Dan I second the comment about "ta'varen" being a crutch for a lazy writer. It's deus ex machina except the story centers around the gods.


Conor Nice review. As much as I loved this series (and thought this book was pretty good) you've made some cool points.

I always liked the use of "ta'varen" in this series, it provided a cool in-universe explanation for all of the unlikely coincidences that feature in most fiction, especially fantasy. My problem was that the 'supergirls' had pretty much the same effect. A bunch of extremely unlikely events/ meetings/ coincidences happened around them whenever they needed something. The circumstances around Egwene's election to the Amyrlin seat was probably the best example. Made the power of Ta'varen seem pretty pointless.

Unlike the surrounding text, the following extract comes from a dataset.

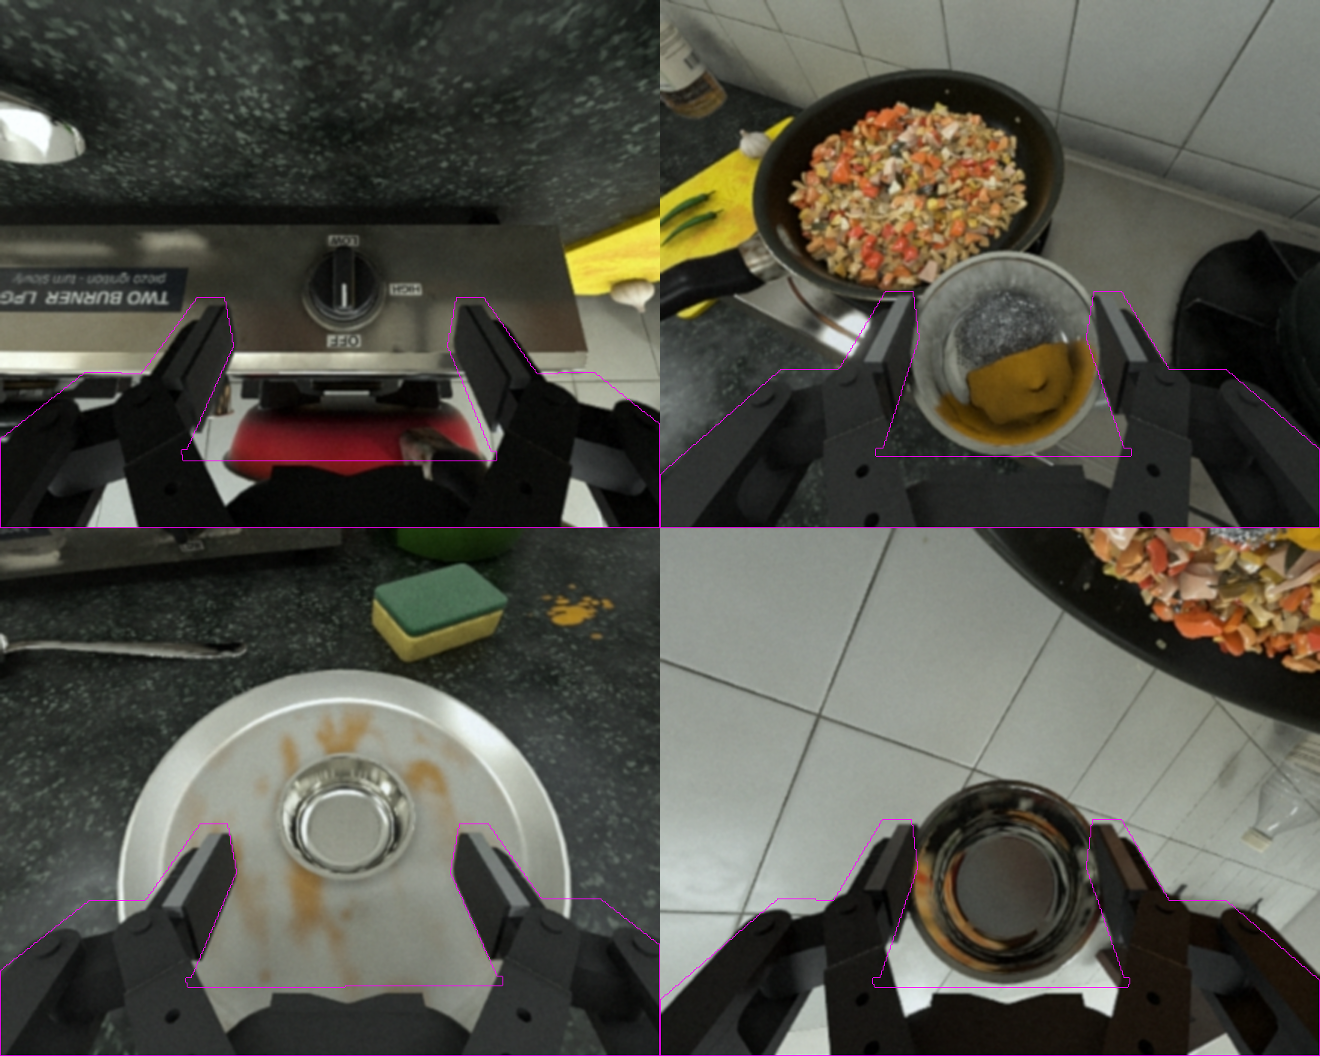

And yup really good point on how useless the villains in this series have been overall. Just at the end of the first book those 2 forsaken could have easily wiped out the whole group of main characters in one stroke before Rand figured out how to use the force to destroy them. I always thought it was pretty stupid that these ancient beings of unimaginable evil went to the trouble of peacefully incapacitating all of those important characters when they could have easily killed them.


message 4: by Sam (last edited Apr 30, 2015 05:26PM) (new)

Sam Egas Well I agree with a lot of your points, pretty much all of them. I first have to say I probably shouldn't have just jumped into this series (book thirteen was the first book I read in this series). So to say the least I was a bit confused in beginning. However I had to stick with it because of a school project. I have also never been a big fan of fantasy. By now you can most likely already tell that I didn't exactly enjoy this book. One thing that I really didn't like is the "ta'varen" in the story, like you pointed out. To me it was very annoying to watch all of these characters have the perfect faith, towards the end it was almost predictable. Another thing I didn't like about the book was the unneeded descriptions of the smallest actions. I cannot relate to the other books in the series but this book seemed like it could be a lot shorter than it was. I cannot even imagine reading the other books if you are saying this book had a faster pace. I think one of the things that made this book somewhat enjoyable to read is the never ending action. For example, in the beginning, right off the bat, when Jaret Byar and Dain Bornhald accuse Perrin of killing two of their colleagues which was completely unexpected to me. This is just one of the scenes that made the book entertaining to read. However in the end I do not think I would read another book by Robert Jordan.


Stefano G. Totally agree with you the last books by Brandon Sanderson totally felt a bit off, they were still very much enjoyable but BR definitely tied things down way too quickly for my liking, including the Black tower and the ending of Rand, etc, etc. I also really wonder how it would have ended with Jordan, sadly he passed :/. R.I.P. he made the greatest series ever.